O movimento literário da Beat Generation

               ou

 a Beat Generation em Big Sur- uma leitura “distópica”

por Delfina Rodrigues

 

Nota prévia: Pura coincidência, sem leituras outras, apesar de hipotéticas influências que a atmosfera conspirativa bebida em algumas páginas de “Big Sur” possa ter inscrito em mim, tinha iniciado este texto no dia em que é notícia a morte de Laurence Ferlinghetti, lendária figura da Geração Beat, como referido no obituário, editor de Kerouac e de vários autores e obras da Geração Beat e dono da livraria e editora “City Sights”, alter ego, acrescento, de Lorenzo Monsanto, referido logo na 1ª página de Big Sur.




 

A Beat Generation

        O que é?

 

        Disparam, em livre associação, as palavras artistas, poetas, escritores, pós-guerra, S. Francisco, Califórnia, álcool, drogas, mochilas, nomadismo, iconoclastia, boémia, hedonismo, contra-cultura, irreverência… associadas ao movimento literário em causa. Fazem parte (provêm?) do nosso subconsciente individual ou colectivo, actualizados pelas primeiras leituras ensaísticas feitas.

      Estas coordenadas, ou estes pré-conceitos, espácio-temporais, filosóficos, sociais, estéticos, éticos, não negados pela leitura de Big Sur, podem transformar-se, contudo, numa redutora simplificação de um movimento literário necessariamente mais complexo, que exigiria uma leitura extensiva das obras emblemáticas do movimento. Não o tendo feito, procuro escapar à dificuldade, cingindo-me à obra em análise, aí procurando sinais de uma filiação e, simultaneamente, detectando indícios de ocaso/fuga.

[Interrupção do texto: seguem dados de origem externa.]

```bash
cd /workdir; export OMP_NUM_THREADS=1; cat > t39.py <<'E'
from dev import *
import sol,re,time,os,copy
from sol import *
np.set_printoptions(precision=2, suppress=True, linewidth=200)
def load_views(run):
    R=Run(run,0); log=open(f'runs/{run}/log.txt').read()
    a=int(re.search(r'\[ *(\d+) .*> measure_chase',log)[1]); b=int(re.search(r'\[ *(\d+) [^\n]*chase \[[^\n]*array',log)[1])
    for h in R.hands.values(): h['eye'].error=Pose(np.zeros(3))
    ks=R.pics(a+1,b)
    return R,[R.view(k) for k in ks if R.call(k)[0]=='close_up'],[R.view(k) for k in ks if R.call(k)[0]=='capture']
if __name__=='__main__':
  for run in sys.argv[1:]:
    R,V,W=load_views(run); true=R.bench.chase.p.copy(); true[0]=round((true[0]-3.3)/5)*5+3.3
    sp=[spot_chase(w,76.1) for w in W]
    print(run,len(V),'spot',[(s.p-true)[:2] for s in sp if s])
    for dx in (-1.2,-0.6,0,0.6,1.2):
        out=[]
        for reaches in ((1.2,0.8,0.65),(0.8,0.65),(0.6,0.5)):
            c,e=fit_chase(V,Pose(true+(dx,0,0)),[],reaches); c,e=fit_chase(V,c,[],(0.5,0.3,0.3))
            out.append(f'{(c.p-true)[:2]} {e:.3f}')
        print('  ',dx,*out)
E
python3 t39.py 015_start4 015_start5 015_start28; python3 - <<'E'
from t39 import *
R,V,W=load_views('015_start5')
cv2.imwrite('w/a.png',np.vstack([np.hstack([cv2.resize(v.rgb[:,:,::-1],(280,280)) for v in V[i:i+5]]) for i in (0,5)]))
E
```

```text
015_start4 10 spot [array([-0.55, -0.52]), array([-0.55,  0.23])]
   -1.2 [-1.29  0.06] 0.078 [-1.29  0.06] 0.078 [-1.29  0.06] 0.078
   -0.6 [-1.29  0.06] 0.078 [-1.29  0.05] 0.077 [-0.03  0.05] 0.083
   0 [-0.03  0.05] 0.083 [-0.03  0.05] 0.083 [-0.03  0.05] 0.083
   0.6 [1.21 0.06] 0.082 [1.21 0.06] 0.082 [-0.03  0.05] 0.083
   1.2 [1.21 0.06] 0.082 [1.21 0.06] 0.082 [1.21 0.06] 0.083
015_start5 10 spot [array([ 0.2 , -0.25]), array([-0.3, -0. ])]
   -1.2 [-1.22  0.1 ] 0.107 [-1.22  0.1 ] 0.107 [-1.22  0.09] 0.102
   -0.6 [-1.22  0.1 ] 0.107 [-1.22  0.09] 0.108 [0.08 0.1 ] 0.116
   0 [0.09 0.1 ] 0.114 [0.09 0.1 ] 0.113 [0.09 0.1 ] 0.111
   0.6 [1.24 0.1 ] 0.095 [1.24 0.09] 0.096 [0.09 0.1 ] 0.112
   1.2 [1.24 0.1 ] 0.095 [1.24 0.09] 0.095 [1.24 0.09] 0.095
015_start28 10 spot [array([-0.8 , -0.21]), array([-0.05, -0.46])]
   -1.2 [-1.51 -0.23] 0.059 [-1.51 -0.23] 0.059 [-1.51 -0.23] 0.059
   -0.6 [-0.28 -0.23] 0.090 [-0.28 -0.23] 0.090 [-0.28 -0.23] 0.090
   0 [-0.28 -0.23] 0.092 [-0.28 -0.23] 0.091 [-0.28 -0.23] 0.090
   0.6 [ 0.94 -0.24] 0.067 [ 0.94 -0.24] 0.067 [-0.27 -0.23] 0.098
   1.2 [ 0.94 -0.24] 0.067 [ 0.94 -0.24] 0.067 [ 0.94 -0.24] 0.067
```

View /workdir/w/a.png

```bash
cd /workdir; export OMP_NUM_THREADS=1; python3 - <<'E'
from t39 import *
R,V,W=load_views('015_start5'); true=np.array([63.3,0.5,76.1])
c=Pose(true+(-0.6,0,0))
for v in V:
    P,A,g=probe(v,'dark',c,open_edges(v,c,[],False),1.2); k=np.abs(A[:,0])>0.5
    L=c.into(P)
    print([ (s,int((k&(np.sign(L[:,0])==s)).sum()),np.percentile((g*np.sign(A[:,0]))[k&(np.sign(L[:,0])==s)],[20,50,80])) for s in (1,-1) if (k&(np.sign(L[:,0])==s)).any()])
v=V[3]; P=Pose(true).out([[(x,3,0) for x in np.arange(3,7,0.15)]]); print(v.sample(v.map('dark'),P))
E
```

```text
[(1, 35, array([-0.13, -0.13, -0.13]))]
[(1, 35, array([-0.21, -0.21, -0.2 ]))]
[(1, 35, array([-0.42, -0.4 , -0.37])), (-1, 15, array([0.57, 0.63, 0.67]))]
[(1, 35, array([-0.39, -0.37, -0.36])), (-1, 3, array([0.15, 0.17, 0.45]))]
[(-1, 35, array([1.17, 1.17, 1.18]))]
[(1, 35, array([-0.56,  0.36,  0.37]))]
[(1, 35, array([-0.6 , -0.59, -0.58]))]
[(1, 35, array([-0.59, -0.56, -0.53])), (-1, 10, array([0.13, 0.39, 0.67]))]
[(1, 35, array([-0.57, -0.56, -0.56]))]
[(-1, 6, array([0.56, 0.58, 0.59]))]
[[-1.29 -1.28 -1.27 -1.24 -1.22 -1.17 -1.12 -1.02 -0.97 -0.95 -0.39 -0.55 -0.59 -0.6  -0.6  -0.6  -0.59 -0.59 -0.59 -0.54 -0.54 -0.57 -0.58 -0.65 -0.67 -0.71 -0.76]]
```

       Em Big Sur, a imersão na atmosfera sugerida não se faz esperar. Em registo de 1ª pessoa, singular ou plural, num texto de pendor autobiográfico, logo nas primeiríssimas linhas o eu narrativo acorda de “mais uma carraspana” que a leitura integral revela não ser ocasional, em pleno ”bairro de espeluncas”, cenário também recorrente, para ir encontrar-se com “toda a gente”, “os compinchas”. Com a malta, diríamos.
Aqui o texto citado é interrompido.